What recent research adds
Recent studies continue to refine our understanding and suggest that while TEI in humans remains unproven, there are promising directions:
- Critical reviews remain cautious. A 2024 perspective by Adrian Bird concludes that while TEI is biologically plausible, evidence in mammals is still inconclusive. Most studies show correlations, not definitive proof of germline passage. Frontiers
- Human germline reprogramming models. In 2024, Murase et al. recreated human primordial germ cell-like cells (hPGCLCs) in vitro and showed how they undergo demethylation and histone resetting. This breakthrough offers a tool to test which epigenetic marks might escape erasure, shedding light on the bottleneck of inheritance. Nature
- Trauma and adversity. A 2025 review of trauma-linked epigenetic changes highlights alterations in stress-related genes (NR3C1, FKBP5) in children of trauma survivors. But it cautions that environment and social context remain major confounders, and persistence into further generations is unproven. MDPI
- Animal models. Rodent studies show stronger TEI for diet, toxins, and endocrine disruptors, but effects often fade after 1–2 generations under controlled conditions. Some escapees (e.g. small RNAs in sperm) suggest possible transmission pathways, but human relevance is unclear. Ujpronline
Together, these findings highlight both the possibility of TEI and the difficulty of proving it in humans.
What we don’t know yet
- Whether specific adult-life exposures (stress, diet, trauma) lead to epigenetic marks that reliably persist in the germline across generations.
- Which marks are most capable of surviving germline reprogramming — imprinted regions and transposable elements are candidates. Open Biotech Journal
- To what extent observed “inheritance” reflects persistent cultural or socioeconomic conditions rather than biology.
Why this matters
If TEI turns out to be a robust phenomenon in humans, the implications are profound:
- Preventive medicine would need to account for parents’ and grandparents’ exposures, not just an individual’s.
- Public health interventions might target critical preconception and prenatal windows.
- Ethical and equity concerns would intensify: those disproportionately exposed to adversity may face multi-generational health consequences.
Bottom line
As of 2025:
- There is clear evidence that environmental exposures (famine, trauma, toxins) leave epigenetic signatures.
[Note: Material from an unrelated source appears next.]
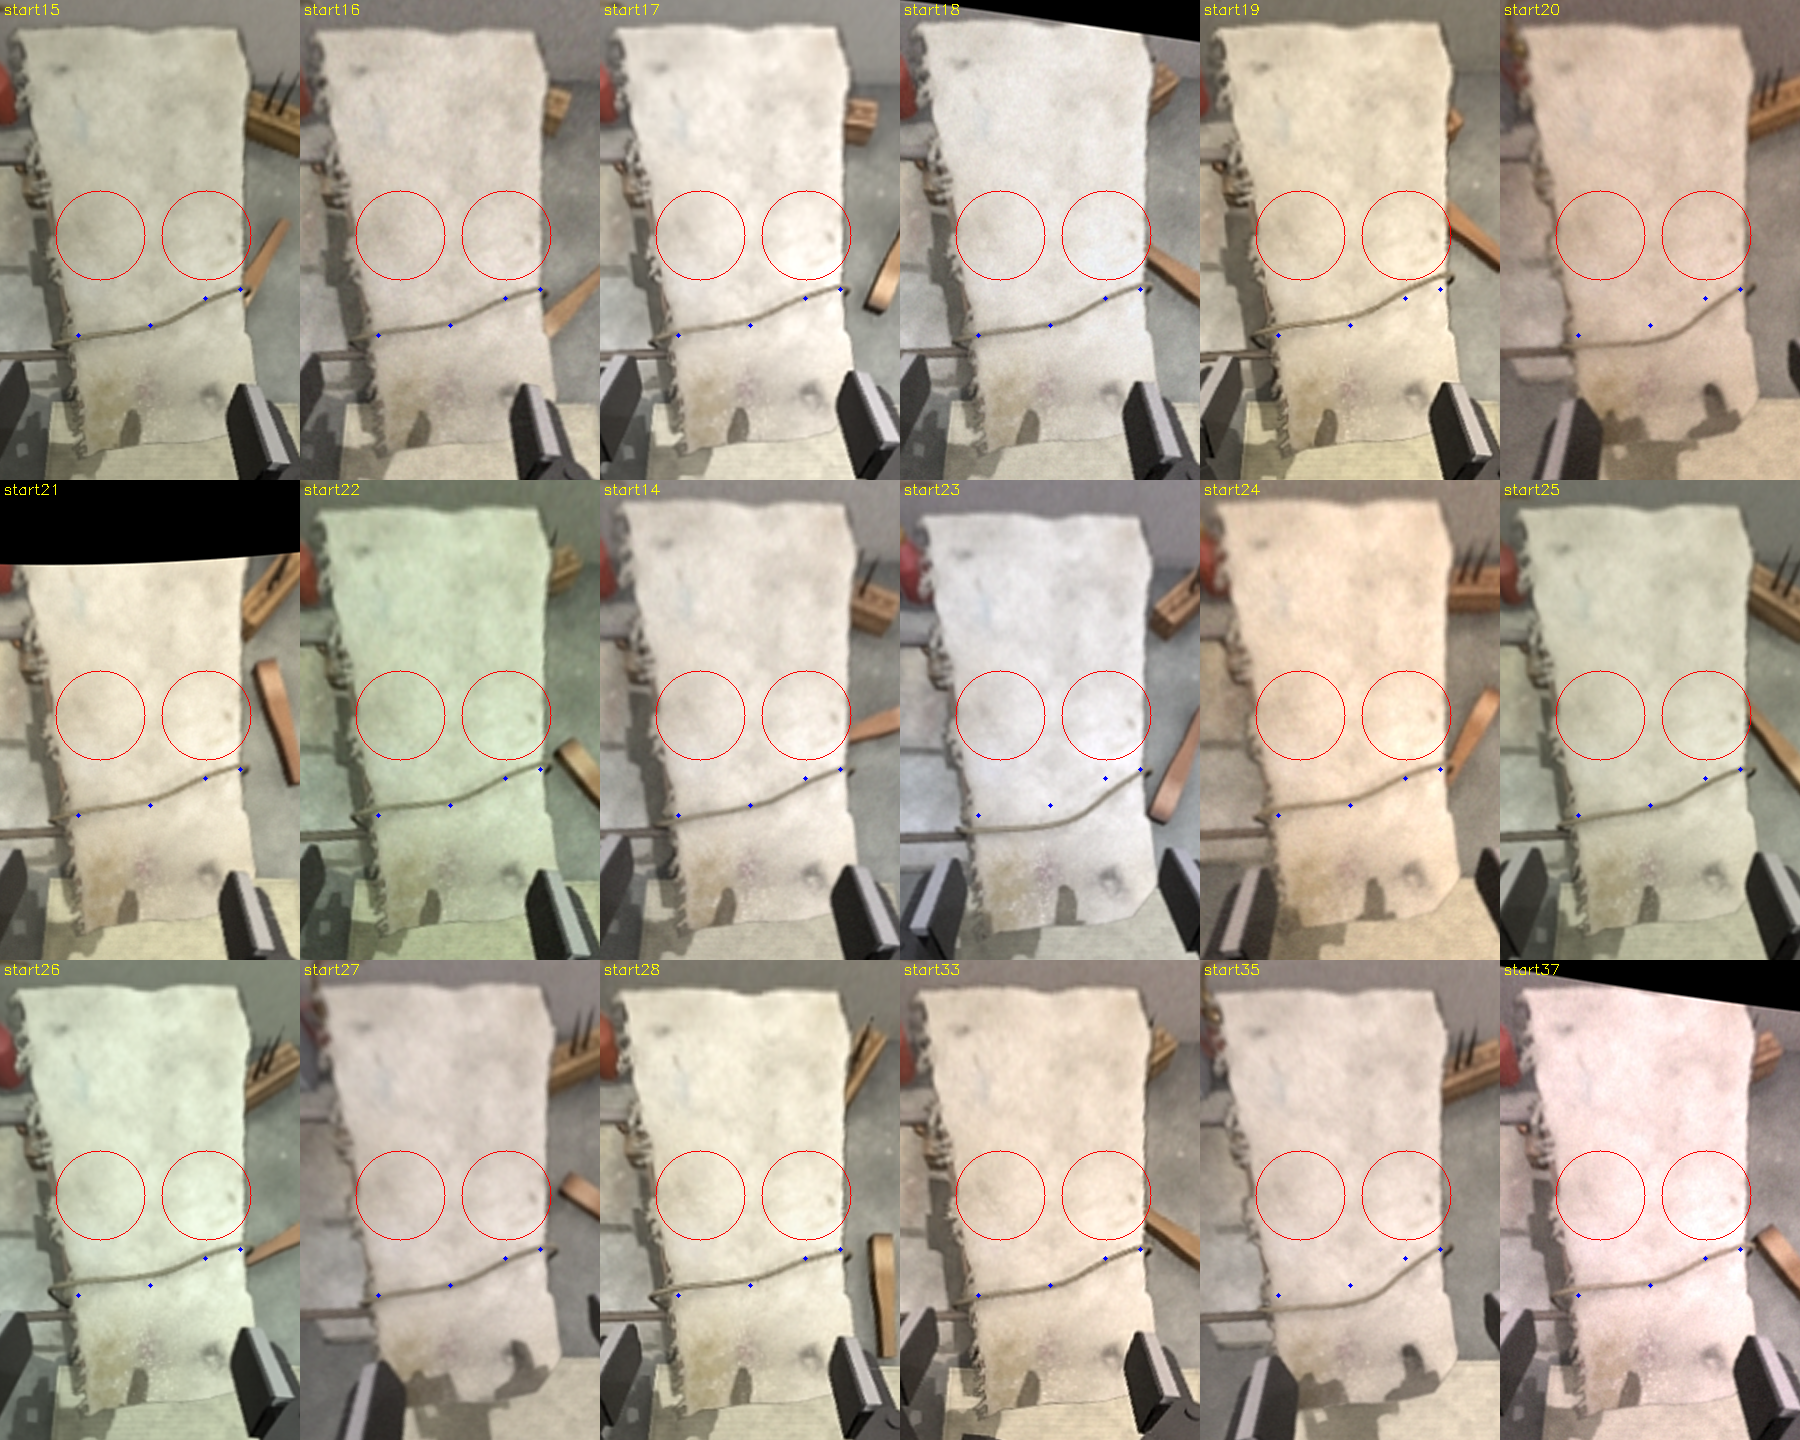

- Germline reprogramming in humans is a powerful barrier, erasing most acquired marks.
- There is no definitive proof that acquired epigenetic changes are reliably inherited across multiple human generations.
- Cutting-edge tools like human germline models, careful cohort studies, and improved tracking of epigenetic marks are bringing us closer to an answer.
References
Horsthemke, B. (2018). A critical view on transgenerational epigenetic inheritance in humans. Nature Communications. doi:10.1038/s41467-018-05445-5
Murase, Y. et al. (2024). In vitro reconstitution of epigenetic reprogramming in human primordial germ cell-like cells. Nature, 631, 170–178.
Bird, A. (2024). Transgenerational epigenetic inheritance: a critical perspective. Frontiers in Epigenetics & Epigenomics.
Banushi, B. et al. (2025). Epigenetic memory of trauma: mechanisms, challenges, and healing approaches. International Journal of Molecular Sciences.
Holuka, C. et al. (2024). Transgenerational impacts of early life adversity. Science of the Total Environment.